La distancia entre ambos se agrandó cuando Tony conoció a una chica llamada Selena, que en cierto modo me recordó a mí misma pues era una buena chica rodeada e influida por un mal grupo de gente. Después de mudarse a la casa remolque de Selena, Tony empezó a salir con los amigos de ella, los Ángeles del Infierno. Y su droga predilecta resultó ser la misma droga predilecta de las strippers: metanfetamina. Al principio, Tony la inhaló, luego la fumó y por fin empezó a inyectarse regularmente. Cuando venía a visitarnos a Jack y a mí, llevaba consigo un portafolios de médico, lo abría en la pequeña mesa de nuestra cocina y sacaba una bolsa llena de droga. Entonces se volvía hacia mí y me consultaba:

—¿Podrías ayudarme a inyectarla?

Y yo, adorable hermana como soy, siempre le respondía lo mismo:

—Por supuesto que no.

—Entonces lo haré yo solo —respondía él y se ataba con fuerza el brazo para resaltar las venas. En ocasiones le llevaba cinco minutos encontrar en sus brazos o sus piernas una vena que todavía pudiese utilizarse. Jack quería que yo fumase metanfetaminas y mi hermano pretendía que me las inyectase, pero yo me conformaba con inhalarlas como una buena chica. No quería acabar como ellos: mi hermano estaba convirtiéndose en un paranoico en quien no era posible confiar, un ser de humor impredecible que en cualquier momento podía volcarse a la violencia. Cuando Tony cruzaba la puerta de casa, yo nunca sabía qué esperar de él. Por lo general lo atormentaba la idea de que los policías estaban persiguiéndolo y se obsesionaba mirando una vez tras otra por el ojo de la cerradura con su pistola en una mano, convencido de que los agentes llegarían de un momento a otro. En sus peores momentos, aplastaba moléculas de aire como si éstas lo estuviesen atacando.

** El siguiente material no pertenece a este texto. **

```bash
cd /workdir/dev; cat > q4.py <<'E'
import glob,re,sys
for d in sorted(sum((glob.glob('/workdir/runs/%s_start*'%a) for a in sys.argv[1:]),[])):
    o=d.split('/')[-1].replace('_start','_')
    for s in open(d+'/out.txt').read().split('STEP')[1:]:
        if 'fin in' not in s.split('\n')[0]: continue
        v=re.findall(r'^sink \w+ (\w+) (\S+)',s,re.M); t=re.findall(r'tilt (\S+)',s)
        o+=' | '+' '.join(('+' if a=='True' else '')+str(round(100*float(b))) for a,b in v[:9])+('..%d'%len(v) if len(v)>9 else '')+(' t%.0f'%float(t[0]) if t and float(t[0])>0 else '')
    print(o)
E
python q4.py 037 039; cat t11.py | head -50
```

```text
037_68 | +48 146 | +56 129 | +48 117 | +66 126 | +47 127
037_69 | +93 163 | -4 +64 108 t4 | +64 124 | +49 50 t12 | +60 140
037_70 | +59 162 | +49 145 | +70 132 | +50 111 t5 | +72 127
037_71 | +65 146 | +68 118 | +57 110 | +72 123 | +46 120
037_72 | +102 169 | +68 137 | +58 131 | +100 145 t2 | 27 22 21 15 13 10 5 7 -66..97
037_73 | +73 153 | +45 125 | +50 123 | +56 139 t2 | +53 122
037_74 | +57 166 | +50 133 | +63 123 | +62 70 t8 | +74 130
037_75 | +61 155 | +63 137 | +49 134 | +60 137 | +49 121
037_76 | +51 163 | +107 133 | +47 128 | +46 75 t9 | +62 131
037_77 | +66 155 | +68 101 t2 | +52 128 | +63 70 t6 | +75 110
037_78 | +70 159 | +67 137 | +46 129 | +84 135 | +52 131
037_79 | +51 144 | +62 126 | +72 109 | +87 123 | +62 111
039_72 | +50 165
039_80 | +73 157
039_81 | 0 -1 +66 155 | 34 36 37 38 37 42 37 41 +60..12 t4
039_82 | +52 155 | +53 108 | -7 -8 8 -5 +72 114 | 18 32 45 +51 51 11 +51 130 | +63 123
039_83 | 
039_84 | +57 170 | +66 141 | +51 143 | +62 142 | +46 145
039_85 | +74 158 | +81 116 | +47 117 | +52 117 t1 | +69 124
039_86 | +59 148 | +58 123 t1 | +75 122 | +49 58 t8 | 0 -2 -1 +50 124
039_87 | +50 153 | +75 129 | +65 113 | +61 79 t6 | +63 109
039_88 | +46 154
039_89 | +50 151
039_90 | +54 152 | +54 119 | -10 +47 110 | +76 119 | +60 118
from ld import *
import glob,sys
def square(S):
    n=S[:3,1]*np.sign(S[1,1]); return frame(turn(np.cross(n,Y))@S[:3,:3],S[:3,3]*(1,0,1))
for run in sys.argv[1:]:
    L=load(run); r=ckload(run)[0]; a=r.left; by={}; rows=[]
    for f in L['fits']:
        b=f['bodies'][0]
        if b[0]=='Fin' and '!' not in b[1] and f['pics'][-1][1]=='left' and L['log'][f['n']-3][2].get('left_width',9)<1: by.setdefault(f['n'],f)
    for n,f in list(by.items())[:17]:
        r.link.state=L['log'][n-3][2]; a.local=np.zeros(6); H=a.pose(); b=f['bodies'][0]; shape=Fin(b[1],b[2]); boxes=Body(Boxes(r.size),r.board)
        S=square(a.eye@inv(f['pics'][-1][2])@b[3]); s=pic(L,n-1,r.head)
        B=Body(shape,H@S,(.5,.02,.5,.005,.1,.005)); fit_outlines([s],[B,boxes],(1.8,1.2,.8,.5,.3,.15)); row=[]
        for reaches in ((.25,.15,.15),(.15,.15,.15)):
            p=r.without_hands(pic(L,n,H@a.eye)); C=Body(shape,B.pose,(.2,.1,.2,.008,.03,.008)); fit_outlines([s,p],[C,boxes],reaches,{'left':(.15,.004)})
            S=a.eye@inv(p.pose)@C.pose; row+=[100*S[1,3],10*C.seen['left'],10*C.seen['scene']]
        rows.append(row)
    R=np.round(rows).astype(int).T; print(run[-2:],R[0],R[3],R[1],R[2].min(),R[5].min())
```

Una noche, durante una de las desapariciones habituales de Jack durante cuarenta y ocho horas, Tony pasó por casa y me pidió un poco de metanfetaminas, sólo para mantenerse en forma hasta que lo llamase su proveedor. Jack ocultaba las drogas en un armario, debajo del fregadero, metidas a la fuerza en el hueco de una cañería. Estiré el brazo para alcanzarlas, cogí una gruesa bolsa de manteca de metanfetamina y le di a él unas cucharadas.

—¿Me las inyectarás?

—Por supuesto que no.

Observé cómo se revisaba el cuerpo, deteniéndose por fin en una vena de su mano.

Al día siguiente, cuando volví a casa desde el club, Jack había regresado. Y estaba pálido.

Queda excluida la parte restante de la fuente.